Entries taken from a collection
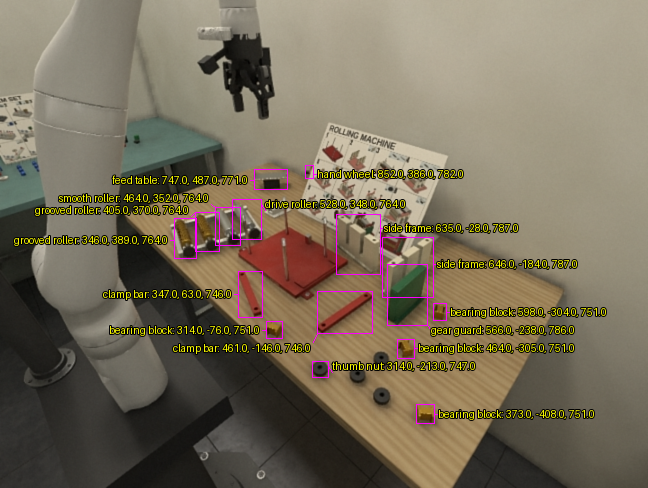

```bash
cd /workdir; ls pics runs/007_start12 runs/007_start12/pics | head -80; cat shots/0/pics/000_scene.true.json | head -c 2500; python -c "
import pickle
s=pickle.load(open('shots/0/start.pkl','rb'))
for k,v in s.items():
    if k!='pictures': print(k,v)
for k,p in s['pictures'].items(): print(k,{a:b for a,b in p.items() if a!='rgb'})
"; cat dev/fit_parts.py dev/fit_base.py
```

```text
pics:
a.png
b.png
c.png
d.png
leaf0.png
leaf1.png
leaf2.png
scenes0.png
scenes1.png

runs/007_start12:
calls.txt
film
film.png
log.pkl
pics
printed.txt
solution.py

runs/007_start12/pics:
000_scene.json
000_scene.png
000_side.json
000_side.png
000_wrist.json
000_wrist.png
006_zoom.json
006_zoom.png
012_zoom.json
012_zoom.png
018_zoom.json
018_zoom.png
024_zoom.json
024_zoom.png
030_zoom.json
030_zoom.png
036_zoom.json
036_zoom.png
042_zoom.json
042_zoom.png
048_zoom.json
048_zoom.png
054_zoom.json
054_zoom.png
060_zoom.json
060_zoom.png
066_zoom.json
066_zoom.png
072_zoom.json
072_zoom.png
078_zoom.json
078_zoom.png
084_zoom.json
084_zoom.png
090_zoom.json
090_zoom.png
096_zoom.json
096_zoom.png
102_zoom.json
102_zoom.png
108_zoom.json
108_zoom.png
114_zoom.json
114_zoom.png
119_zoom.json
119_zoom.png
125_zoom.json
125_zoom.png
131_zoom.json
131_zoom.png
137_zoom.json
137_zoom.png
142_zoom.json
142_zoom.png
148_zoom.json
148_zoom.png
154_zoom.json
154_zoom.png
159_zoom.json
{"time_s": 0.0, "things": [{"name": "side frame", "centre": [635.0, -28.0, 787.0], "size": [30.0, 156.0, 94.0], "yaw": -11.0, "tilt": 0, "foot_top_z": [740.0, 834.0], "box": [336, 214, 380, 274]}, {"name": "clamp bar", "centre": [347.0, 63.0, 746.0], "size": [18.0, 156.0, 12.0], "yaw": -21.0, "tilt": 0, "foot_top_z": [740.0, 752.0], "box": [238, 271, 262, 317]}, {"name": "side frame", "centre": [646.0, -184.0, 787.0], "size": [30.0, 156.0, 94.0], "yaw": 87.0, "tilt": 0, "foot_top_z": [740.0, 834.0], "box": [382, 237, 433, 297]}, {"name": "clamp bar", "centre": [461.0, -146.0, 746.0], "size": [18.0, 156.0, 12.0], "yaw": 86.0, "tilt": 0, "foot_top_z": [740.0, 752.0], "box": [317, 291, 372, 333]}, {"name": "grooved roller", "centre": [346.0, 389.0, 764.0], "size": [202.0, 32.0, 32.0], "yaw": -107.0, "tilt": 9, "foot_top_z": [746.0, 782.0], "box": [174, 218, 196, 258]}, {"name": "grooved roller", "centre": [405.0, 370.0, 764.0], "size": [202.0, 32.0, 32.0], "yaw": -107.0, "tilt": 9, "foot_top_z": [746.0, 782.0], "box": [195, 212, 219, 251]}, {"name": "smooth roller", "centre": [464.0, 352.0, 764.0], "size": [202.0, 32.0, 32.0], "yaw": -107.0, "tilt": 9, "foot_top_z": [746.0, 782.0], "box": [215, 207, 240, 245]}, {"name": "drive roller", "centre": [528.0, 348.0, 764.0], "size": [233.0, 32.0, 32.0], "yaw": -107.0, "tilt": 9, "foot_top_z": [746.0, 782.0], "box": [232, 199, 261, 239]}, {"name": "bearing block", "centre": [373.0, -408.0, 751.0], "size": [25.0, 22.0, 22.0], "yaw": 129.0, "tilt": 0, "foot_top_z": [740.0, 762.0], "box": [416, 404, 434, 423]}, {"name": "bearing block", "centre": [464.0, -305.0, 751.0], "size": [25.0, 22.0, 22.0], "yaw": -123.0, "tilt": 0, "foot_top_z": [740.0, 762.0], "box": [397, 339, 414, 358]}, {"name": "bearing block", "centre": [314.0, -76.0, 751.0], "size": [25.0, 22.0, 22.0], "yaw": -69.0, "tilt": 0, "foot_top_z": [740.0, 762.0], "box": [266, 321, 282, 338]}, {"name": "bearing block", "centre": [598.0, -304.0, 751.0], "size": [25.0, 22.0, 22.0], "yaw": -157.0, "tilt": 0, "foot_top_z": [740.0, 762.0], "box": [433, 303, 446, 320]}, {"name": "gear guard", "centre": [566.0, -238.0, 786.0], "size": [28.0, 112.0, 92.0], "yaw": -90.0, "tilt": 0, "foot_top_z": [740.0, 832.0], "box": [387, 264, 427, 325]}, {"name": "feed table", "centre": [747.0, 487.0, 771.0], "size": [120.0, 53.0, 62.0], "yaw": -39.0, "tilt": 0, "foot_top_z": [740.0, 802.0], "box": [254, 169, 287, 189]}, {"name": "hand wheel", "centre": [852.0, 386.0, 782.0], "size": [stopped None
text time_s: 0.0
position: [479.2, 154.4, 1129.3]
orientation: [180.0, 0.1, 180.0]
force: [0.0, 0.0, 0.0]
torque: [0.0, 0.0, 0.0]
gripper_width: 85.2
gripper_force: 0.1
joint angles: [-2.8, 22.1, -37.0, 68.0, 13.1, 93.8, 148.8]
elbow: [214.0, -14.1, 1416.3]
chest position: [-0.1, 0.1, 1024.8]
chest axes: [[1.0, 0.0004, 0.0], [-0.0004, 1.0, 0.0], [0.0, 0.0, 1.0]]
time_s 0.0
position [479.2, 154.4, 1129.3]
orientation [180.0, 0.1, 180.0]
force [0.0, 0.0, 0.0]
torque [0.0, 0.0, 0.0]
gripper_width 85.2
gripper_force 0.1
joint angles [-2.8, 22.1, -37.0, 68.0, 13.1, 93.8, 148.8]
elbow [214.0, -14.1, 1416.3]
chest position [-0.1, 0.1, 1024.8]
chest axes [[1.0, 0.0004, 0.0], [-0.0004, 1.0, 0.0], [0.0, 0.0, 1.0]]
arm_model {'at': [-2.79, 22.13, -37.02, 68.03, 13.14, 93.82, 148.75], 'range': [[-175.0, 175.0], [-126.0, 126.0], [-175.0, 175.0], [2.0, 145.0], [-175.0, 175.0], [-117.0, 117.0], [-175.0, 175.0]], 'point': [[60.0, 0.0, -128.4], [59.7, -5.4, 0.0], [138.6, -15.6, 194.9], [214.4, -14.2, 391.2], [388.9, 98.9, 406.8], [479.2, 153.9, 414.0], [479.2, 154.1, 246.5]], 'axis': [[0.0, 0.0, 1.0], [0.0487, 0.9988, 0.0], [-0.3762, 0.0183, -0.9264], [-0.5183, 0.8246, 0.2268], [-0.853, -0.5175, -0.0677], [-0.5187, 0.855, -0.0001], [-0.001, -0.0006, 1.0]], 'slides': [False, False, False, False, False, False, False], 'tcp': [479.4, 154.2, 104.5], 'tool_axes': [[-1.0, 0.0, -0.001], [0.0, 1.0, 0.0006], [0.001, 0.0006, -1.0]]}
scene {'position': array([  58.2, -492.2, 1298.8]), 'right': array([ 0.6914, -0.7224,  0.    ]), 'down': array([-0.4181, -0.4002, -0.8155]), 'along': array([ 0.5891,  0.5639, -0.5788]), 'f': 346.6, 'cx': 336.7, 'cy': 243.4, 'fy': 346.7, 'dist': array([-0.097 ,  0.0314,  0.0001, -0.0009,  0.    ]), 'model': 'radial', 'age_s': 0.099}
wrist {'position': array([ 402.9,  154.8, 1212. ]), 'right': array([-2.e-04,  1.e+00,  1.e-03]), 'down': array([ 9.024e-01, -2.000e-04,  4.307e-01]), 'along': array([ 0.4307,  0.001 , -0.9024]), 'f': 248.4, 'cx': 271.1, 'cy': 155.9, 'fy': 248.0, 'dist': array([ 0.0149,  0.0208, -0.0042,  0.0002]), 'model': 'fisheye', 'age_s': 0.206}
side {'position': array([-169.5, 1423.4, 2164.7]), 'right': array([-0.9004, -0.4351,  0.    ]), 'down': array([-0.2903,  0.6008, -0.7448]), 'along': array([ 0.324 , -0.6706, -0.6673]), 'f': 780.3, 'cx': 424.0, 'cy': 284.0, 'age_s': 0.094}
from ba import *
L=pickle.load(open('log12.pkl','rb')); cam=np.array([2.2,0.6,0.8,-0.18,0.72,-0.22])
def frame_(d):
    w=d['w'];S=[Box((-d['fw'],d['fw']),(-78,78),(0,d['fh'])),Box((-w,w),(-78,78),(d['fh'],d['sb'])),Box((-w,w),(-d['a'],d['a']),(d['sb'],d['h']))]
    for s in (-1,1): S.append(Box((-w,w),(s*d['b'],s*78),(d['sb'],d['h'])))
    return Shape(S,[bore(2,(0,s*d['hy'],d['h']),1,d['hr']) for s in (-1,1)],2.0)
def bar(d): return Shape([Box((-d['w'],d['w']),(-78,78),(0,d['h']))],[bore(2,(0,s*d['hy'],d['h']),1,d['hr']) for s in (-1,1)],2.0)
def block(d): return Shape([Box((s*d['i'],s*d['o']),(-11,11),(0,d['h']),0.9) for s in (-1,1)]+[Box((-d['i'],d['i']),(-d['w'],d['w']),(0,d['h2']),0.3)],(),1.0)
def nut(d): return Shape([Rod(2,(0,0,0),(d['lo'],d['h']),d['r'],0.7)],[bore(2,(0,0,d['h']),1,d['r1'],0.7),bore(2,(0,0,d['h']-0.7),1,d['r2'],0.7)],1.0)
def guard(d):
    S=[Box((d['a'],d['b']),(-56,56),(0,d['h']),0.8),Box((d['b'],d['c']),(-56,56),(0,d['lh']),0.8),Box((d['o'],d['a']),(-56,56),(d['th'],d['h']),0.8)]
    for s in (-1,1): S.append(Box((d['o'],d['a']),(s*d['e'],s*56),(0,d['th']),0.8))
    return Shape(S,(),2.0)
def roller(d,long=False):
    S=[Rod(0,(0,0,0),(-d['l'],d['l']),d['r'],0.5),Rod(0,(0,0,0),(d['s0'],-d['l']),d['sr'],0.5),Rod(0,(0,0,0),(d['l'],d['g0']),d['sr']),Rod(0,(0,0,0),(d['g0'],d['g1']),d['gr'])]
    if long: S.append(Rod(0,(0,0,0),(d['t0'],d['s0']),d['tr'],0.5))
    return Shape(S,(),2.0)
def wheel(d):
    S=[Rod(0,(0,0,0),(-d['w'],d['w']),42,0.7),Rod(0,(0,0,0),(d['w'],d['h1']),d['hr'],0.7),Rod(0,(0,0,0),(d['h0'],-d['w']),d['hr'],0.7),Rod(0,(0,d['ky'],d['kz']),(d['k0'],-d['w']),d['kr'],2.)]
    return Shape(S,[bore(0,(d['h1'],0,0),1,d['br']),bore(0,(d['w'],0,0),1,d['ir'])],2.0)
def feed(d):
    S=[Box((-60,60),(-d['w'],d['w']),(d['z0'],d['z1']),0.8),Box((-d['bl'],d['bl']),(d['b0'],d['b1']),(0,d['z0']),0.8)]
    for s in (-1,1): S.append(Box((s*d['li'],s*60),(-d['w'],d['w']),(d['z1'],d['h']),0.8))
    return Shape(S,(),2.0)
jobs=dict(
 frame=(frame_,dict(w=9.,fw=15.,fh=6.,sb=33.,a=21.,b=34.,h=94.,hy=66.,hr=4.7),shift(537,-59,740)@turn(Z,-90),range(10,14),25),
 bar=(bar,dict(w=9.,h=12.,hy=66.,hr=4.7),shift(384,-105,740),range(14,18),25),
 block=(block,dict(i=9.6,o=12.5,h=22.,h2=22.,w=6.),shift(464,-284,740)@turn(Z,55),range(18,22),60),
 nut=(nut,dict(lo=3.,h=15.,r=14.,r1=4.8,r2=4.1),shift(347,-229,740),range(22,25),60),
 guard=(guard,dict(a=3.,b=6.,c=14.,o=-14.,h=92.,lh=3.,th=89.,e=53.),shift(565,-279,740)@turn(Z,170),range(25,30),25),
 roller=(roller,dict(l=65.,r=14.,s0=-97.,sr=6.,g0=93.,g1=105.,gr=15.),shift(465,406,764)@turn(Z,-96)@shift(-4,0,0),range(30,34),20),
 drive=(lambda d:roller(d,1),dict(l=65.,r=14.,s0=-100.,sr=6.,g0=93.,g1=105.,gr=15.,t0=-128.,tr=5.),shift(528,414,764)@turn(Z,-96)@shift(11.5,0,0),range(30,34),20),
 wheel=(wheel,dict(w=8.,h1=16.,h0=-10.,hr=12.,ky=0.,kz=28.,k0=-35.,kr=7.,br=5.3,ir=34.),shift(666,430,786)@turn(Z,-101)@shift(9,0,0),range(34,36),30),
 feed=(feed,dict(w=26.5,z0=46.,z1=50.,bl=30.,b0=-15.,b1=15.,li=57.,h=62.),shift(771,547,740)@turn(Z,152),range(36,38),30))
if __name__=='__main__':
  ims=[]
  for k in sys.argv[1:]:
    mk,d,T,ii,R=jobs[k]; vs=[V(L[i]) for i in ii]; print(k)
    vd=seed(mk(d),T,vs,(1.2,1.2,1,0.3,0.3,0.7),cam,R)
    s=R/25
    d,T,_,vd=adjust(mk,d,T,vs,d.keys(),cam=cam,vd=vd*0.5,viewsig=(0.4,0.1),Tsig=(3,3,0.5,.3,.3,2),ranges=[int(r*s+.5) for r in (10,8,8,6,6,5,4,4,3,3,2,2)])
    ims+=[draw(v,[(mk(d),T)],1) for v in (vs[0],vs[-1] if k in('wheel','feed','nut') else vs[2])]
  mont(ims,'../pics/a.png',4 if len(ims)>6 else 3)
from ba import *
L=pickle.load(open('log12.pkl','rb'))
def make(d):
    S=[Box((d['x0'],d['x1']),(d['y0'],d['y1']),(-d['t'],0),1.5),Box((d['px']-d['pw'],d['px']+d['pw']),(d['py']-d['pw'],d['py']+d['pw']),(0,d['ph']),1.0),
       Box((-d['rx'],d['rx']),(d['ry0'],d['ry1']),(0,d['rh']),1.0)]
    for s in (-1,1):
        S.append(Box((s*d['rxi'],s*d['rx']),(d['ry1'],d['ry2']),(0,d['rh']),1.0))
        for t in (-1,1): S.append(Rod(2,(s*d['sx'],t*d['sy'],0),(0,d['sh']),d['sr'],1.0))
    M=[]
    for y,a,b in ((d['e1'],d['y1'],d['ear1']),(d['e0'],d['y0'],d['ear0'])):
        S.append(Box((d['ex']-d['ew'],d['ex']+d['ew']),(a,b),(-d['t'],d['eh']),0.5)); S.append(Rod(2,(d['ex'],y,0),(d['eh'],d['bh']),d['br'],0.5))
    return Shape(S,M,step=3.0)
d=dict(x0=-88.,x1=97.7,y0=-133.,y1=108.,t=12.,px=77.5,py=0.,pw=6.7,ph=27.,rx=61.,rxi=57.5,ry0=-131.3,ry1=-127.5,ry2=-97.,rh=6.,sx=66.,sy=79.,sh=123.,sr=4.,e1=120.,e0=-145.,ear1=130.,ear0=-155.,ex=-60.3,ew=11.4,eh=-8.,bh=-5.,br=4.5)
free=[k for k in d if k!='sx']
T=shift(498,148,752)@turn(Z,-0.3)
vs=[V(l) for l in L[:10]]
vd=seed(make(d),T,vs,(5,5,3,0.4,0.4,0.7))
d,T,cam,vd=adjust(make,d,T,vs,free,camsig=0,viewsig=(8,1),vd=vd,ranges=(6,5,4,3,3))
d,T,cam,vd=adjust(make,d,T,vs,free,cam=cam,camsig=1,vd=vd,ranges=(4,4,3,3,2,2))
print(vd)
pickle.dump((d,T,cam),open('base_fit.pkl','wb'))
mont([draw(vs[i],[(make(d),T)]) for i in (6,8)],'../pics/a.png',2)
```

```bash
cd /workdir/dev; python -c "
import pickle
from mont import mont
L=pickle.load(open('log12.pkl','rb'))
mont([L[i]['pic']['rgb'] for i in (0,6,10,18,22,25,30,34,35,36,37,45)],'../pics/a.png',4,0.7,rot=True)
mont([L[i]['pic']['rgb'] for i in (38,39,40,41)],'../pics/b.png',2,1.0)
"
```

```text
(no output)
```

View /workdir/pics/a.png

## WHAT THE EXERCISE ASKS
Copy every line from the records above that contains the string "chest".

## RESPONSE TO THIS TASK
chest position: [-0.1, 0.1, 1024.8]
chest axes: [[1.0, 0.0004, 0.0], [-0.0004, 1.0, 0.0], [0.0, 0.0, 1.0]]
chest position [-0.1, 0.1, 1024.8]
chest axes [[1.0, 0.0004, 0.0], [-0.0004, 1.0, 0.0], [0.0, 0.0, 1.0]]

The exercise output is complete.